Jobs unveiled the iPod on October 23, 2001, at one of his signature product launch events. “Hint: It’s not a Mac,” the invitation teased. When it came time to reveal the product, after he described its technical capabilities, Jobs did not do his usual trick of walking over to a table and pulling off a velvet cloth. Instead he said, “I happen to have one right here in my pocket.” He reached into his jeans and pulled out the gleaming white device. “This amazing little device holds a thousand songs, and it goes right in my pocket.” He slipped it back in and ambled offstage to applause.

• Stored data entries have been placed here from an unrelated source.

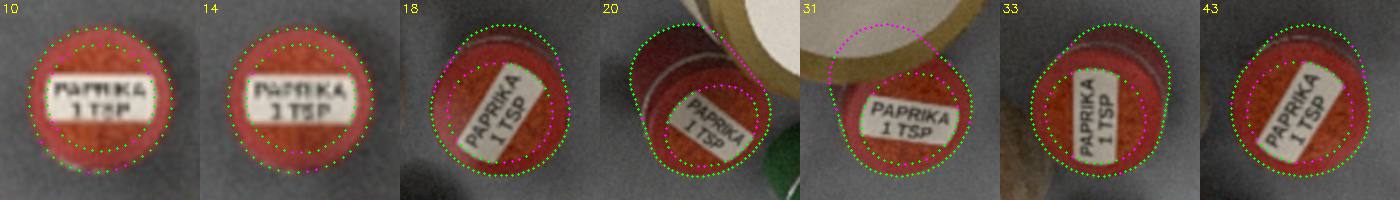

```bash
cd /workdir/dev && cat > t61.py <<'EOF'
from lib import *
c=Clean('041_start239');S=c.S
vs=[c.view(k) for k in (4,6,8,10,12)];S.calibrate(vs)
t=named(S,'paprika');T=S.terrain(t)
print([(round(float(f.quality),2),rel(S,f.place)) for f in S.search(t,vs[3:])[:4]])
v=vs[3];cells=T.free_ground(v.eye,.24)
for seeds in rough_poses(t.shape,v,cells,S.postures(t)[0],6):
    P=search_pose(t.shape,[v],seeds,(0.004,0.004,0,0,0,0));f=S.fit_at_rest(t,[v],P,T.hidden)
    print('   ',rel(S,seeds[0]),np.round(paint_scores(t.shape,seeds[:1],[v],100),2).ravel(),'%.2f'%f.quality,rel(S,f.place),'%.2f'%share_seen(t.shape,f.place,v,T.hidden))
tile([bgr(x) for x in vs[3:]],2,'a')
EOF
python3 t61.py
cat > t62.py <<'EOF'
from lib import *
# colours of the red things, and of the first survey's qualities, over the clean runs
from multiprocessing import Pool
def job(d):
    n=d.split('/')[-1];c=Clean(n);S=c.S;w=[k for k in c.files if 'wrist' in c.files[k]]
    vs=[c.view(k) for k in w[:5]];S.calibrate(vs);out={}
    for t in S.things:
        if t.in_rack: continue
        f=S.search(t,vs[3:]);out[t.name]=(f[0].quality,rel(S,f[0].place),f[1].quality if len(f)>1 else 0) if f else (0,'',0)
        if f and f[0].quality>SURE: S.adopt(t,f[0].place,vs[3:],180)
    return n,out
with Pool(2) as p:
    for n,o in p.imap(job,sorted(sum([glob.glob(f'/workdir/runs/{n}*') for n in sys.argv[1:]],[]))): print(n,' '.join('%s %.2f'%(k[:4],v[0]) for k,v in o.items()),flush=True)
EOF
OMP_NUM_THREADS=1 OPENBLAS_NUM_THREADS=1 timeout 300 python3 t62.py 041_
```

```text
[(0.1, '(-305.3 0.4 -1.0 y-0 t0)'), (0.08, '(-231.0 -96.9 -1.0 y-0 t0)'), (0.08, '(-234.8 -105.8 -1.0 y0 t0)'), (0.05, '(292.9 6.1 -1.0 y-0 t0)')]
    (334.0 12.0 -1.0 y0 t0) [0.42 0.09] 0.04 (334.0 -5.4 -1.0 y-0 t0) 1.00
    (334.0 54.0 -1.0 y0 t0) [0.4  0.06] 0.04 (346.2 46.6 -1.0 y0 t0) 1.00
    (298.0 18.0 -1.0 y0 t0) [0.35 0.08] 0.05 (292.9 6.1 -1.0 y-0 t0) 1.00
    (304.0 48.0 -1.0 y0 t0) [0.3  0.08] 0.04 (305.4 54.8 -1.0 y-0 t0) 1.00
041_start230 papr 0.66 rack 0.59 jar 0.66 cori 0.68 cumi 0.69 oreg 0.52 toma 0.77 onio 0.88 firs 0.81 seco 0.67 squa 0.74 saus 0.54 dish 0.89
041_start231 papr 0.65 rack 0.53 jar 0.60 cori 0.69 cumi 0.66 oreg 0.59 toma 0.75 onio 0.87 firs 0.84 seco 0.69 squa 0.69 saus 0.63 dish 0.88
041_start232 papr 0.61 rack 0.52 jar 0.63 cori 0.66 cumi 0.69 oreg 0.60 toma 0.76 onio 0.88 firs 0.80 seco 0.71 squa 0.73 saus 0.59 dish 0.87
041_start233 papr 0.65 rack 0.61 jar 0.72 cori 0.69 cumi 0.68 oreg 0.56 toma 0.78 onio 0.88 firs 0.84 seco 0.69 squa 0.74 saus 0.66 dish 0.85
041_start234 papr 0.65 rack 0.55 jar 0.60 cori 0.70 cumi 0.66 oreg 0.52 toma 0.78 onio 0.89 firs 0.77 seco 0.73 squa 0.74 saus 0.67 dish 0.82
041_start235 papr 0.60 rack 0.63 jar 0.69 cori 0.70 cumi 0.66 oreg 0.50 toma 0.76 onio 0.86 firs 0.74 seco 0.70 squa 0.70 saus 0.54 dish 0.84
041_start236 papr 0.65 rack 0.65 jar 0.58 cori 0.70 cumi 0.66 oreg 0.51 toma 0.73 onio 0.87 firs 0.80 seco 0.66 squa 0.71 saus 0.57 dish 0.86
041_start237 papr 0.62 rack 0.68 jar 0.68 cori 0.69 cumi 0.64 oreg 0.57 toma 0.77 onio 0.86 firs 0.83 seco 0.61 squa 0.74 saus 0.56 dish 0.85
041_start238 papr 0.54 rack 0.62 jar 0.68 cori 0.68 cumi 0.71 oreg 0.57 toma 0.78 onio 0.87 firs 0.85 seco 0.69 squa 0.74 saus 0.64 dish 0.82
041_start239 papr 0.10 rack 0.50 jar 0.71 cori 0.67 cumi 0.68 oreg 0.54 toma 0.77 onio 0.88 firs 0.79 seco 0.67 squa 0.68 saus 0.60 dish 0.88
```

Initially there was some skepticism among tech geeks, especially about the $399 price. In the blogosphere, the joke was that iPod stood for “idiots price our devices.” However, consumers soon made it a hit. More than that, the iPod became the essence of everything Apple was destined to be: poetry connected to engineering, arts and creativity intersecting with technology, design that’s bold and simple. It had an ease of use that came from being an integrated end-to- end system, from computer to FireWire to device to software to content management. When you took an iPod out of the box, it was so beautiful that it seemed to glow, and it made all other music players look as if they had been designed and manufactured in Uzbekistan.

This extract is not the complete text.